The Tableau dashboard was created as a single-page dashboard that combines all five visualizations into one layout. I organized the dashboard so that the numerical charts appear toward the top and the categorical summaries appear below them. This layout helps the viewer first understand the numerical characteristics of the customers and then move into the demographic categories.
The dashboard title is “Bank Marketing Customer Analysis Dashboard,” which clearly states the topic of the project. Each individual chart also has a descriptive title, such as “Customer Age Distribution,” “Age vs. Account Balance,” “Occupation Distribution,” “Education Levels,” and “Marital Status Distribution.” I also shortened several axis labels to make the dashboard cleaner and easier to read. For example, the histogram uses “Customers” as the y-axis label, and the scatter plot uses “Balance” as the y-axis label.
The visual design uses a simple and consistent color style. The histogram, scatter plot, occupation bar chart, and marital status bar chart use the same blue color, which gives the dashboard a consistent appearance. The education pie chart uses multiple colors because it represents different education categories. I avoided adding unnecessary colors so that the dashboard would remain clean and easy to interpret.
A Tableau Story Point was also created to introduce the dashboard. The story point explains that the dashboard examines customer demographics in a bank marketing campaign and tells viewers that they can select values in the charts to filter the remaining visualizations. This story point gives context before the viewer interacts with the dashboard and helps connect the visualizations to the overall purpose of the project.
One of the most important parts of this dashboard is that the charts are connected to one another. I added dashboard actions so that selecting a category or mark in one chart updates the other charts. This satisfies the reactive dashboard requirement because the visualizations are not independent; they respond to the user’s selections.
For example, clicking a slice in the education pie chart filters the age distribution, scatter plot, occupation chart, and marital status chart to only show customers in that education group. Clicking an occupation in the occupation bar chart also updates the other visualizations. This allows users to explore questions such as how age distributions differ across occupations or how marital status varies among customers with different education levels.

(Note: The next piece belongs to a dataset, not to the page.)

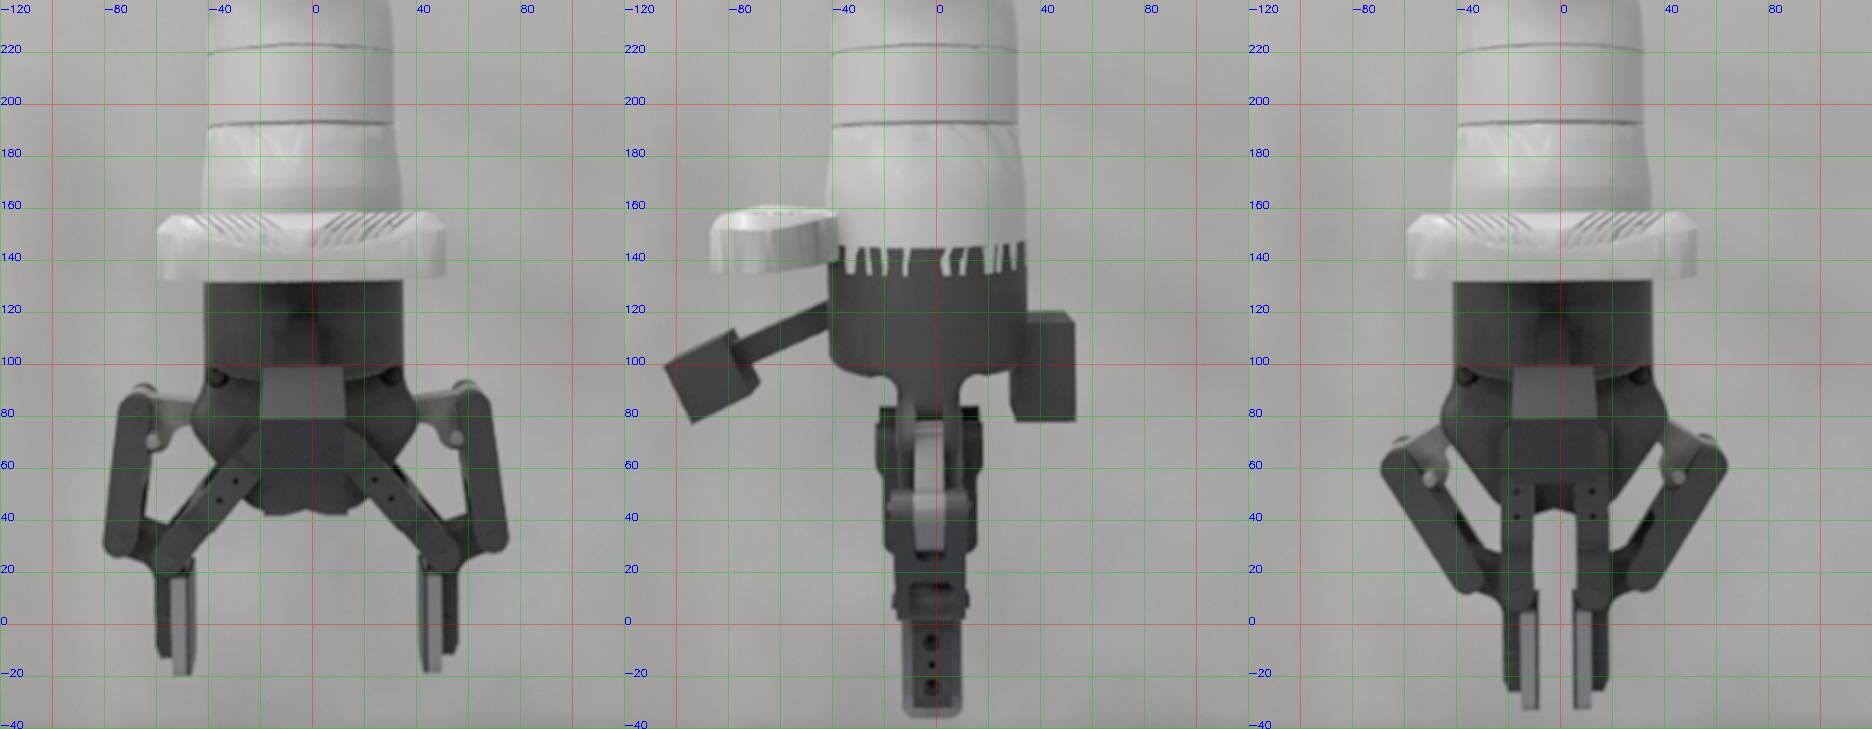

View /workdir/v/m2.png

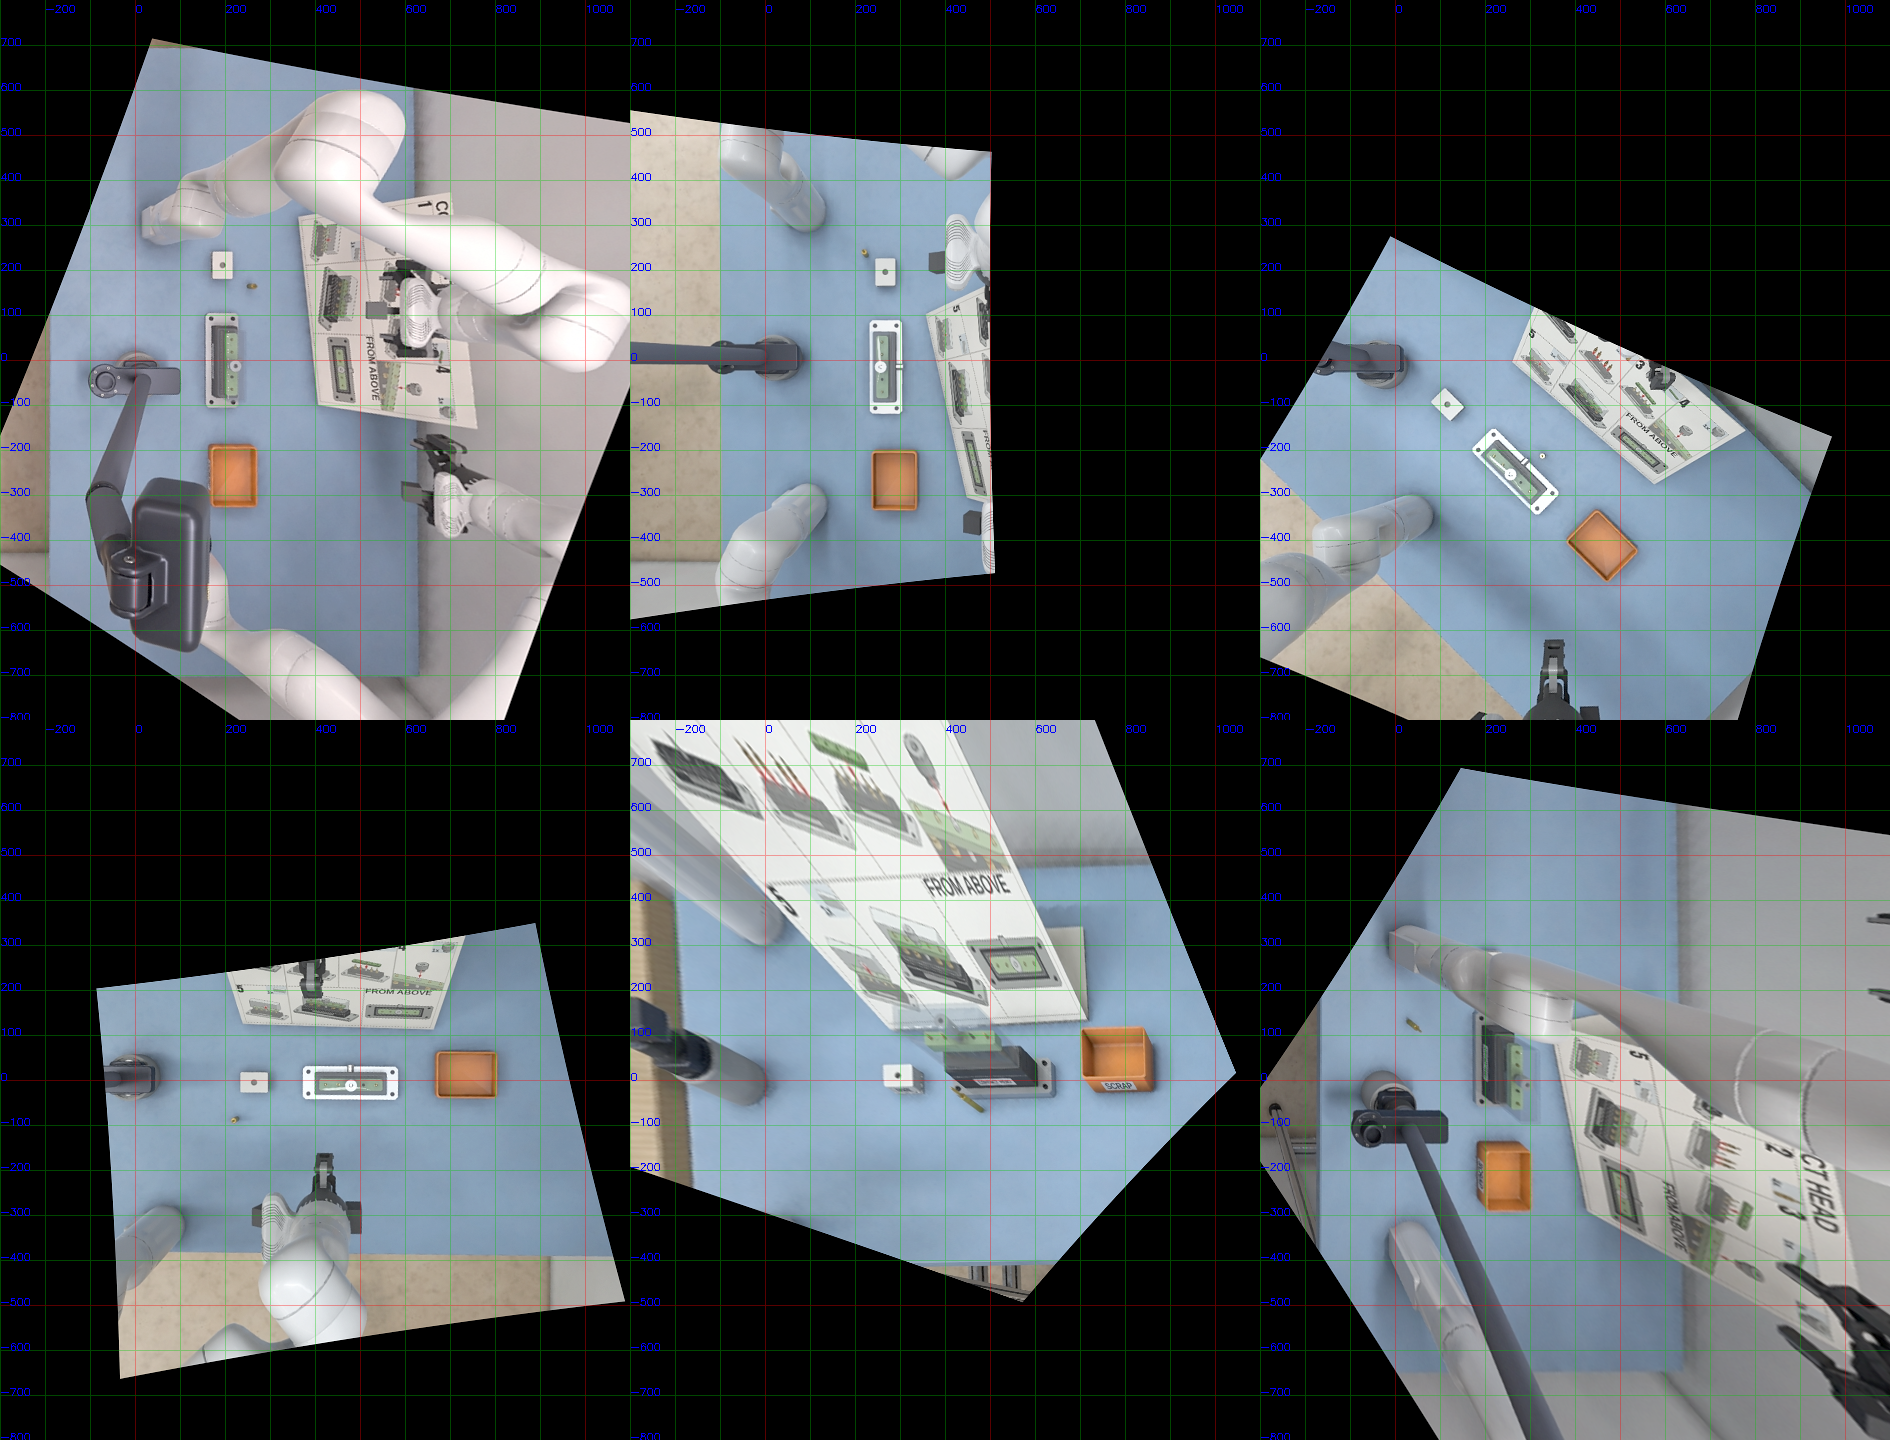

This interactivity supports the main purpose of the project because it helps the viewer explore the customer population in more detail. Instead of only presenting summary charts, the dashboard lets the viewer interact with the data and examine patterns across customer groups.
The Tableau Story Point and Dashboard were published on Tableau Public. The interactive story point is embedded below.
\Overall, this project shows how Tableau can be used to create an interactive dashboard that communicates a clear data story. The dashboard uses both numerical and categorical variables to describe the customer population in the Bank Marketing dataset. The age histogram shows that most customers are between about 30 and 50 years old, while the scatter plot shows that account balances vary across age groups and include several high-balance outliers. The categorical charts show that blue-collar and management occupations are the largest occupational groups, secondary education is the most common education level, and married customers make up the largest marital status group.
The final dashboard meets the project requirements by including multiple chart types, descriptive titles, axis labels, informative captions, and interactive filtering. The Tableau Story Point adds context to the dashboard and explains how the viewer can interact with the visualizations. Together, the dashboard and story point provide a clear and organized summary of the customer characteristics represented in the bank marketing data.